The forward-thinking and intelligent choice is not to make a bad situation worse, just because “oh well, it’s already there” as the Journal STar would have us all do. But to start fixing the problem now. It’s in all our best interests.
The “well it’s already there” argument sounds a lot like folks who after the 2004 election, decided, well, Bush is already our president. SO I’ll just sit on my ass and watch the country go to hell in a corporately funded handbasket.
I for one am not willing to sit on my ass and accept things my elected leaders may wish to force feed me. I am not a sheep.
And, if you didn’t notice, the Journal STar gave opposition groups some mighty fine compliments in their editorial today, and they want us to stick around. So you may just have to get used to our progressive environmentalism. And say goodbye to your “that’s the way it’s always been” methodology.
In Germany, recycling is mandatory. Every week you put your trash out in 4 different colored cans. 1 for plastics, 1 for metals, 1 for biomass (like apple cores, melon rinds), and 1 for paper. Very little is landfilled. Complex or large items like TVs, couches… are collected twice a year and carefully broken down into their components.
Manufacturers have to provide for a means to recycle their product and the wastes generated in its manufacture or it won’t be allowed to market. Failure results in massive punative fines.
Mahkno: I would be a big supporter of mandatory recycling were it to be that the waste companies would pick up separate bins as you described. As with all people, it is just too easy for me to throw it away, rather than take the time to haul it up town to the recycling center. Isn’t that how we all are though, at least sometimes?

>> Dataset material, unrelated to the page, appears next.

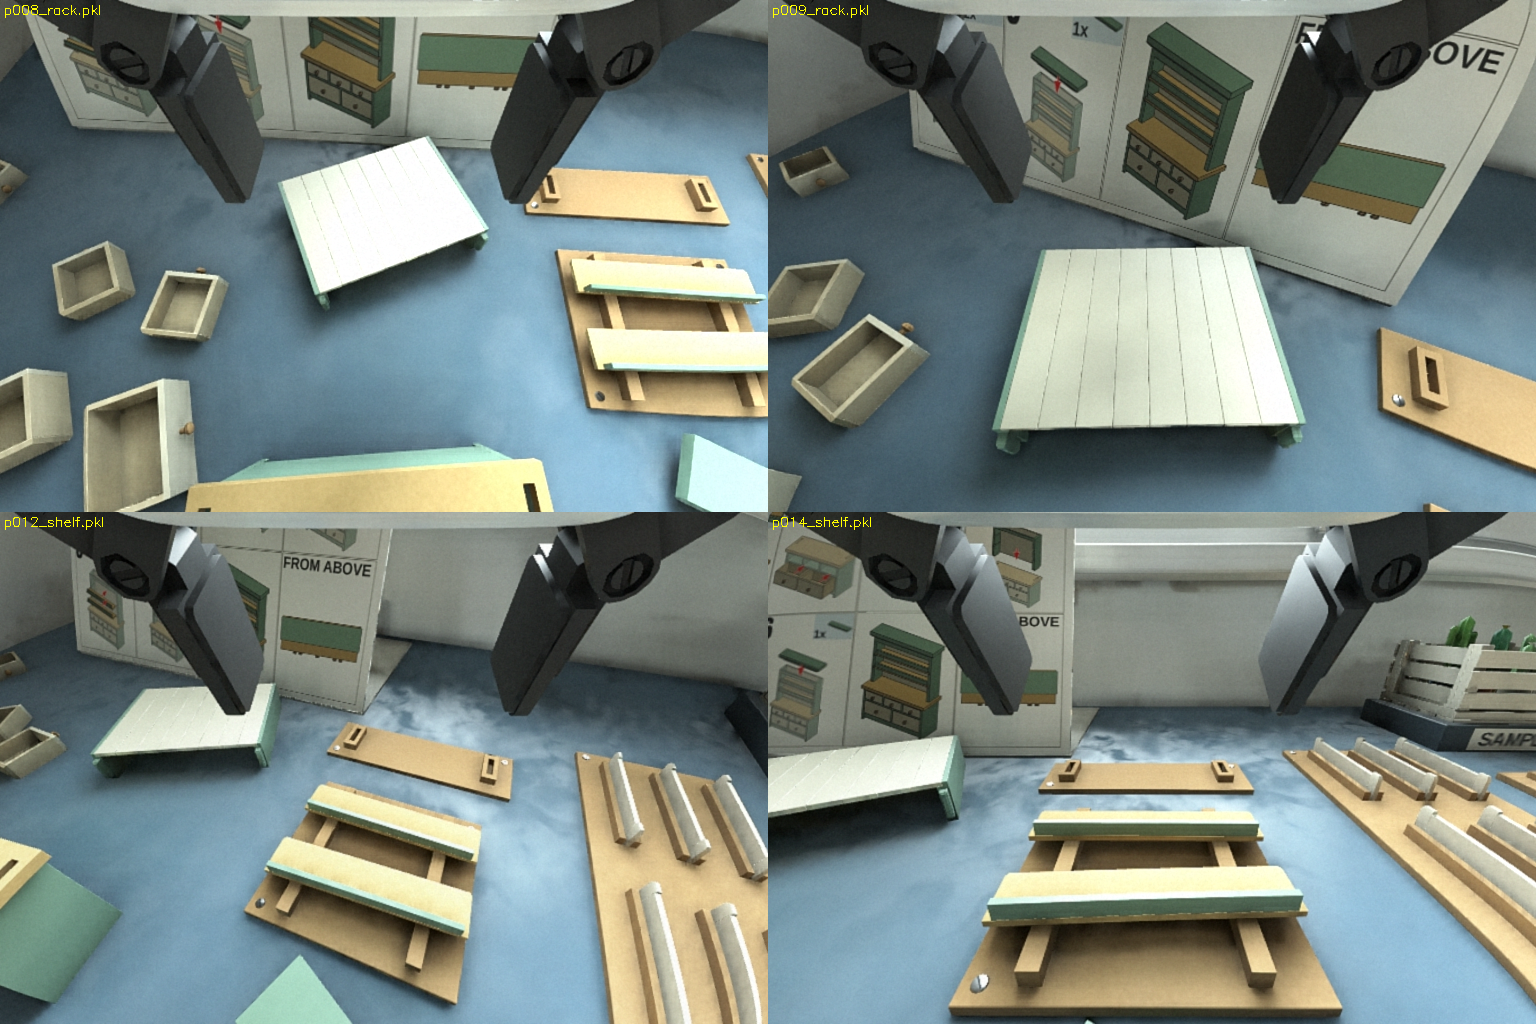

Cara: Please don’t explode over me. It does appear though that you are against all landfills, not just this specific one. That says a lot for your position. I am more of the type to take situations one at a time. While I don’t believe that the Peoria area will see any MAJOR economic damage due to the closure of a dump, I also don’t believe that 15 more years of well regulated landfilling will do MORE damage than what was done when regulations were almost nothing. The opposition hired experts to say what they wanted them to say. PDC also hired experts to do the same. By and large, the general public (and I have talked to quite a few people about this, not the vocal pros or cons, but just regular people) felt that there was no reason not to let it stay open for a few more years. Either way, the Landfill #1 will close and the evils of the 1970s will stay buried under years of increasingly regulated landfilling. Whatever damage was to be caused already happened.